When you are in traditional finance, you get lost in subtleties and conventions. When you look at DeFi, it’s so simplistic. You understand the entire financial ecosystem much better.
For example, look at what happened in the UK with pension funds and margin calls. It is a classic DeFi strategy.
You take your bonds and borrow money against them. Then you put it back in links and loop it several times. This way you have exposure to leveraged interest rates. It’s the same principle of lending staked ETH, borrowing ETH, and doing it multiple times.
If you think, Celsius exploded for many reasons, one of them being staked ETH falling in price. Like they go into DeFi on Aave and lend their staked ETH that they have on their balance sheet and borrow USD coin USD/USD against.
Long story short, this is basically leverage on long ETH versus short USDC. And when the price of the staked ETH went down, they started being liquidated on their business. It’s quite similar to what happened a few weeks ago in traditional markets. It’s the same dynamic.
We’re in London right now, about a week after the pension fund debacle here. These are the same issues we have in crypto, aren’t they, to some extent?
It’s the same problem. It’s just in DeFi, there is no ultimate buyer. In traditional finance, you have central banks that can step in and buy assets.
What happens to Euler in case of standard deviation movement of 10 or 15?
Ideally, even if that happens, Euler is fine. In reality, it comes down to the liquidity of the assets. If you were to liquidate, because liquidations are decentralized in DeFi, anyone running a bot can settle the debt for you.
Suppose you have loaned staked ETH and borrowed ETH. Suppose the price of your warranty drops and you go into liquidation. Anyone can remove your debts and some of your assets. They will likely repay the debt by buying ETH on the market. To unlock your collateral (the staked ETH) and have to sell that staked ETH on the market, they charge a fee.
The point is the following. If the market for your collateral is sufficiently liquid, you can unload these assets quickly. So even if there is a move of 10 or 15 standard deviations, liquidity will allow it. This is why you need to ensure that your collateral assets are extremely liquid.
How do you spread the word about the great job you are doing, in the face of all this turmoil in the crypto market which, arguably, is a pushover for many?
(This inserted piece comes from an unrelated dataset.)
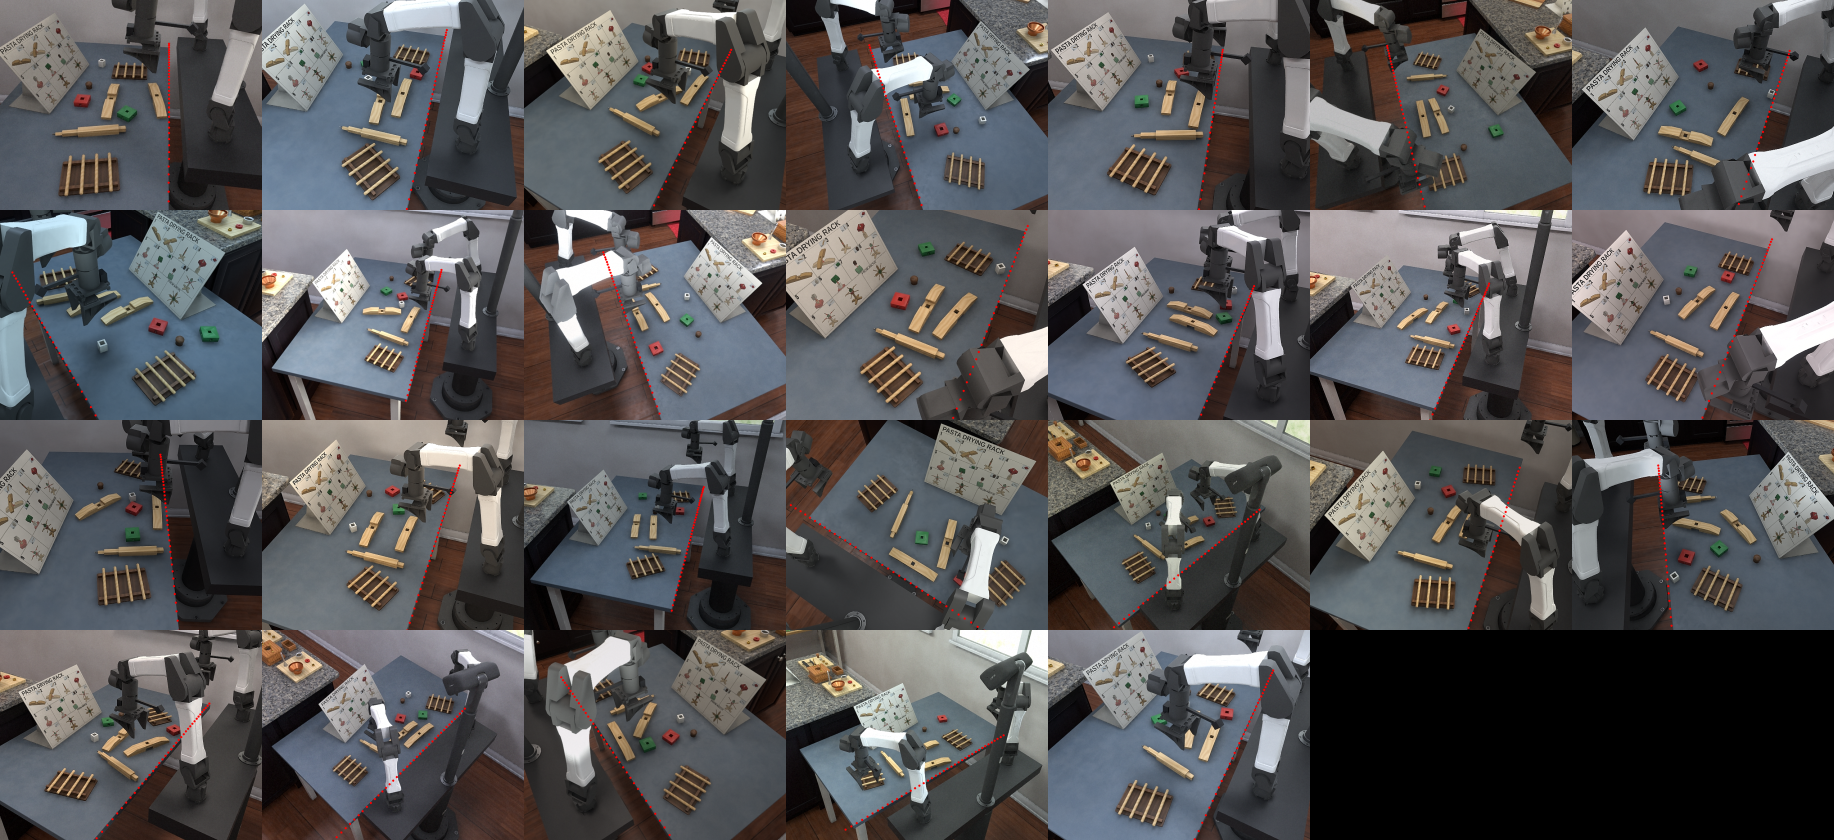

Word of mouth, especially. People have told their well-heeled friends about it. It’s also about attending conferences like Blockworks’ DAS and talking to fund and liquidity providers in DeFi.
What do you see for yourself and for the company in the future?
We think it’s a good idea to create an isolated environment where you can do a lot of more risky things, but it doesn’t put the core protocol at risk. To do this you will probably need to create another version of Euler. Inside you can do whatever you want.
say we do shiba inus SHIB/USD warranty or something. It’s really risky for the main application of Euler. However, if it is isolated in this separate Euler and it explodes, the main Euler does not explode. There is a product market for this sort of thing.
It is a direction. And, another creates Euler’s own decentralized exchange. We are going to focus on pricing oracles, a reliable way to achieve decentralized pricing in DeFi.